In 1988, Bernie Sanders outlined the key problem with news media today
- Over his four-decade political career, Senator Bernie Sanders has been an outspoken critic of mass news media.
- In a 1988 speech, Sanders described how it’s virtually impossible to meaningfully discuss substantial political issues in 30-second sound bites, and how the consolidation of news outlets makes it harder for alternative views to reach the public.
- Surveys show that America’s trust in mass media has been declining for years.
No matter your stance on the Vermont senator, it’s hard to deny that Bernie Sanders has rightfully earned a reputation for not changing his politics over his four-decade career. In speeches and interviews, Sanders reliably returns to mantras about the one percent, voter turnout, and affordable healthcare and education, to name a few. These views have long been divisive, and it’s up for debate whether his unwavering politics is indeed a virtue.
But one of Sanders’ long-held views seems uniquely uncontroversial: that the structure of news media makes it hard, if not impossible, to discuss important political topics in a meaningful way. Speaking in 1988 at an event honoring the Vermont Vanguard, an independent newspaper, Sanders spoke about how hard it is to cram coherent ideas into TV-news soundbites.
“If you are a serious public official, how do you deal with the complex issues that your city faces or your state faces?” Sanders said. “And you look at that camera and you say, ‘Oh god, I got 30 seconds to do it.’ And then you understand why politicians become morons. It’s not necessarily their fault. You try it sometime. Try to deal about a complex and serious issue, and get it into the 24 seconds that you need to get it into to get it onto the tube. It drives you a little bit crazy.”
Echoing this idea in a 2019 interview with The Nation, Sanders said:
“This country faces enormous crises, and you can’t do it in 45 seconds or a minute. That’s just the simple reality. And I understand the problem of how many candidates are running. But we need a political structure in this country which allows serious debate about serious issues, and the structure of those debates makes it impossible I think for any candidate to do more than shout out a sound bite.”
This “politics by soundbite” nature of TV news has changed not only the media, but also the way politicians think, Sanders said in 1988.
“You have politicians who then think in 30-second tidbits, which leads you to Ronald Reagan,” he said. “The deep issues, the hard issues, are not as exciting as simplistic stuff.”
Sanders’ critiques of TV and corporate media extend further back than this speech. In a 1979 op-ed titled “Social Control and the Tube,” Sanders said control of TV should be considered a political issue, and that public ownership would enable “serious writers” and “people with all kinds of views” to produce better work for the public.
“What the owners of the TV industry want to do, and are doing, in my opinion, is use that medium to intentionally brainwash people into submission and helplessness,” Sanders wrote. “With considerable forethought they are attempting to create a nation of morons who will faithfully go out and buy this or that product, vote for this or that candidate, and faithfully work for their employers for as low a wage as possible.”
Still, in his 1988 speech, Sanders said he doesn’t support government control of the media, but that “corporate control over the media is equally dangerous, and that’s very clearly the trend to which we’re moving today.”
Three decades later, Sanders said: “In 1983, the largest 50 corporations controlled 90 percent of the media.

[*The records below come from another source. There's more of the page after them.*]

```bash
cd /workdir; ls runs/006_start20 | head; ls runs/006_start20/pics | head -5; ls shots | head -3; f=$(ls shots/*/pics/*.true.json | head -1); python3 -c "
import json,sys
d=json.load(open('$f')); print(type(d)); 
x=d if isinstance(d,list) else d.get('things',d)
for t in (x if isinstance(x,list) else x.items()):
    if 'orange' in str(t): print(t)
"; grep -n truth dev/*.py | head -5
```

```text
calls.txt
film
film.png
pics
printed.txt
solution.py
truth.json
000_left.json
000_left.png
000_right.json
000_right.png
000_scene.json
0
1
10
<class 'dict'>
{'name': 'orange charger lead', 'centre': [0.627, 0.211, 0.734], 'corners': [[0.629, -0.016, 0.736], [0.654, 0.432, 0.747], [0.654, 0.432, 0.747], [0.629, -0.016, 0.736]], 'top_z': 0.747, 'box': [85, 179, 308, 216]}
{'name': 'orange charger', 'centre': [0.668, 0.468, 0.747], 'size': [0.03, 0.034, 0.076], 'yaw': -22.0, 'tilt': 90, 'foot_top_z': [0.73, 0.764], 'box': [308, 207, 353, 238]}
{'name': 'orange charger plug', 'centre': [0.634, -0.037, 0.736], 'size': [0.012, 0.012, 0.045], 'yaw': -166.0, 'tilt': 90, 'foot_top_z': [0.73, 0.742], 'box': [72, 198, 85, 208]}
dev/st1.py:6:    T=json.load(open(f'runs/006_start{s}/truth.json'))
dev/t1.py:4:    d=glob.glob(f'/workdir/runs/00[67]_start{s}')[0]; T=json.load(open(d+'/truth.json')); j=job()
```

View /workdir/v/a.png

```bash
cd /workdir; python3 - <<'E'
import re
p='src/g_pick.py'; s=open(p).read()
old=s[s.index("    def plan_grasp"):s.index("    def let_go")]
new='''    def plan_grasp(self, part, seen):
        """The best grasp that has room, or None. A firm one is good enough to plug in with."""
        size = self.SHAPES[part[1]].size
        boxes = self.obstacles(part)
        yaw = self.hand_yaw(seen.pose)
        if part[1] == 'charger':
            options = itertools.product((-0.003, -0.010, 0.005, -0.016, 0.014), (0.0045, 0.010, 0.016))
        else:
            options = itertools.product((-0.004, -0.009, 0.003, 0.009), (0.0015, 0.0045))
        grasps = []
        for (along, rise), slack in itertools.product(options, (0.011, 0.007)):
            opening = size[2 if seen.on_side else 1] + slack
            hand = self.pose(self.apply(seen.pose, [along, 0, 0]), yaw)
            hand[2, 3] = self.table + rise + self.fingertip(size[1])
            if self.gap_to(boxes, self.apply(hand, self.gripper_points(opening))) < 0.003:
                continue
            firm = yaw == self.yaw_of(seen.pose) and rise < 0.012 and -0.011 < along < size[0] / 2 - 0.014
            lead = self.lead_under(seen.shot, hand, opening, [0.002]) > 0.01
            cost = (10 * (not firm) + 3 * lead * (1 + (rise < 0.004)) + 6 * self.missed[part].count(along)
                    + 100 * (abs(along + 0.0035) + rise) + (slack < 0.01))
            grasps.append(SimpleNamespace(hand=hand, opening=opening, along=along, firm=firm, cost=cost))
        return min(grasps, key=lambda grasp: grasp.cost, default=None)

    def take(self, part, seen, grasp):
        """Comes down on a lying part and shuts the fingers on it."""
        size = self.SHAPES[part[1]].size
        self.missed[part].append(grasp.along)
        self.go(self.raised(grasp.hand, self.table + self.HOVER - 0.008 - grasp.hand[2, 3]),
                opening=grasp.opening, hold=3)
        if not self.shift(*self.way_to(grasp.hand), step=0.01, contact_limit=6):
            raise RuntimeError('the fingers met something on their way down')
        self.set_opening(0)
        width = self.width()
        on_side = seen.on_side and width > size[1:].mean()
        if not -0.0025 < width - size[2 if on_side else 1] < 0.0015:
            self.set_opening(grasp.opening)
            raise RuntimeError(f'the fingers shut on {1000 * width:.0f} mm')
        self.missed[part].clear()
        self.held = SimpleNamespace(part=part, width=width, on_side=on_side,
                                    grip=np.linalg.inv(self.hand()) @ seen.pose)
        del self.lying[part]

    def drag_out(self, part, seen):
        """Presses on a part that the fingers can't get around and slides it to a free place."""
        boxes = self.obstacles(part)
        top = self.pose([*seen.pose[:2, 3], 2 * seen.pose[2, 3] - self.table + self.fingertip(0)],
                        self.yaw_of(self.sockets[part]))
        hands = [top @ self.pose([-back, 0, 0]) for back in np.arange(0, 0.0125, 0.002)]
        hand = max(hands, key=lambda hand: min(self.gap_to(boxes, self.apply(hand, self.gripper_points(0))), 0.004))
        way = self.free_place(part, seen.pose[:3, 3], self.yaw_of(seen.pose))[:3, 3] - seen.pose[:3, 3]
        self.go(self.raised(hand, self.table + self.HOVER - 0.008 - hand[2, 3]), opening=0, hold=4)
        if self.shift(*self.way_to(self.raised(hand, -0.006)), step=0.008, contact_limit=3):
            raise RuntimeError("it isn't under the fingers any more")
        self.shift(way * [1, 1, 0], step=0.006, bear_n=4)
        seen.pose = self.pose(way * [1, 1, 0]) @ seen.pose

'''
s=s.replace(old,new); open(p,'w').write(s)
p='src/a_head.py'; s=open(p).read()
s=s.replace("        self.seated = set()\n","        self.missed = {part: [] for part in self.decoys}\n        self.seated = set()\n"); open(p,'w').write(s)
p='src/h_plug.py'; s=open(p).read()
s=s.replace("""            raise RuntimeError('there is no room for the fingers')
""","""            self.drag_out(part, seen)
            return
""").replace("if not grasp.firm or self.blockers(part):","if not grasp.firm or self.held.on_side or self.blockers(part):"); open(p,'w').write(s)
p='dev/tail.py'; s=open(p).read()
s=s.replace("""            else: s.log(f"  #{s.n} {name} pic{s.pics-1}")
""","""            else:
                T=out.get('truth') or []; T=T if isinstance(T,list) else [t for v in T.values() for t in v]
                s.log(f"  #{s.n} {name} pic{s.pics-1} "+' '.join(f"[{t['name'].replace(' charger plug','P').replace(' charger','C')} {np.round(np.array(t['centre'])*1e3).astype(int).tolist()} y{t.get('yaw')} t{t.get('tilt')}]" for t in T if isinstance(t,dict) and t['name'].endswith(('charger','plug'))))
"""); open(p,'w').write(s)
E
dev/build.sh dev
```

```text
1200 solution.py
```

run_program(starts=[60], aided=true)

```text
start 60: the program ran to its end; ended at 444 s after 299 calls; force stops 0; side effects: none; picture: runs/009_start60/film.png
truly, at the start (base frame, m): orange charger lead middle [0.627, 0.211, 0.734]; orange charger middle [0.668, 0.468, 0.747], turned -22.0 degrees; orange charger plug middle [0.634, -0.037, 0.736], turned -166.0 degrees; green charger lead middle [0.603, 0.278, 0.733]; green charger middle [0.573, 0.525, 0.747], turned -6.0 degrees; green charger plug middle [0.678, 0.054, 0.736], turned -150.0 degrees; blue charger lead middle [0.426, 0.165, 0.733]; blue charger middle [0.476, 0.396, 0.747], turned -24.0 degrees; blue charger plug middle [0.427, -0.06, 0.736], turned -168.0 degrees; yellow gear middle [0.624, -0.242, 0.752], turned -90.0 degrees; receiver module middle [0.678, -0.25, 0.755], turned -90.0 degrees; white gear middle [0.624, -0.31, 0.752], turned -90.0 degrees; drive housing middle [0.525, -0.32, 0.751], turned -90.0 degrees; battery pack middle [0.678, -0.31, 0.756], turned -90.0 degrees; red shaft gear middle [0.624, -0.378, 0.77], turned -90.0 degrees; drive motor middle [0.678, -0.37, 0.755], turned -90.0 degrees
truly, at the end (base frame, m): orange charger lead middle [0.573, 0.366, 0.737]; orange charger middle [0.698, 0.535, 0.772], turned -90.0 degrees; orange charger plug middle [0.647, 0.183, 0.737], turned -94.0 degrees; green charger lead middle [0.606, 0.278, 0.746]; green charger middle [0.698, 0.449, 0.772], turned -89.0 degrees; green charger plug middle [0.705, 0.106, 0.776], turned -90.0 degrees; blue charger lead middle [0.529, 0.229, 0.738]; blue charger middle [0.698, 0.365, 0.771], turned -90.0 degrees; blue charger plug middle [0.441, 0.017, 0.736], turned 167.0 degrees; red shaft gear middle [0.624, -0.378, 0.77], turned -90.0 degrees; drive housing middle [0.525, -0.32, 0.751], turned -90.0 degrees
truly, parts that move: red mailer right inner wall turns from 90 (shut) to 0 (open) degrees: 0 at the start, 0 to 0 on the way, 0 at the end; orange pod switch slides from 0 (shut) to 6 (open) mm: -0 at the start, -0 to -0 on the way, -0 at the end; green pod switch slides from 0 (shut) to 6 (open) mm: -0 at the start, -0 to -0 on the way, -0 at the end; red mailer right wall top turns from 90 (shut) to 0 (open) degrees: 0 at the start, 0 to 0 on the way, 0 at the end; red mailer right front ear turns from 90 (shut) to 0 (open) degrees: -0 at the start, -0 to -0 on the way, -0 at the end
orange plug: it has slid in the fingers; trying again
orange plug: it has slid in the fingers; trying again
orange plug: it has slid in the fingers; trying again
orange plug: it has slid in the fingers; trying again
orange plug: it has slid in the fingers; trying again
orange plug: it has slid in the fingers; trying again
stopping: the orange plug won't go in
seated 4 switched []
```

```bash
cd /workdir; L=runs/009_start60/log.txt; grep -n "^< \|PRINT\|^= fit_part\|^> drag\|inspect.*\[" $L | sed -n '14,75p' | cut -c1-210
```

Today, as a result of massive mergers and takeovers, six corporations control 90 percent of what we see, hear, and read […] These powerful corporations also have an agenda, and it would be naive not to believe that their views and needs impact coverage of issues important to them.”
The consolidation of media companies was accelerated by changes to the Federal Communications Commission, with two major deregulatory shifts that occurred under Reagan and then Clinton, whose administration passed the 1996 Telecommunications Act. That law raised the cap on the number of local news stations and newspapers media corporations could buy.
What also adds to the homogeneity of news media is shrinking revenues and a trend toward click-bait content. Big Think’s Reuben Jackson recently noted:
“One effect of the contraction of the news industry is that journalists are networking with fewer peers and sources. In one recently published study, “Sharing Knowledge and ‘Microbubbles’: Epistemic Communities and Insularity in US Political Journalism,” researchers from the University of Illinois explore the extent to which groupthink bias is increasingly being built into the content we consume.”
These factors may help explain why Americans’ trust in news media is declining. A 2020 Gallup survey found that six in 10 Americans have “not very much” trust (27 percent) or “none at all” (33 percent) trust in mass media. It’s not a new trend: Gallup notes that trust in mass media hovered just above the majority level until 2005, and since it hasn’t risen above 47 percent.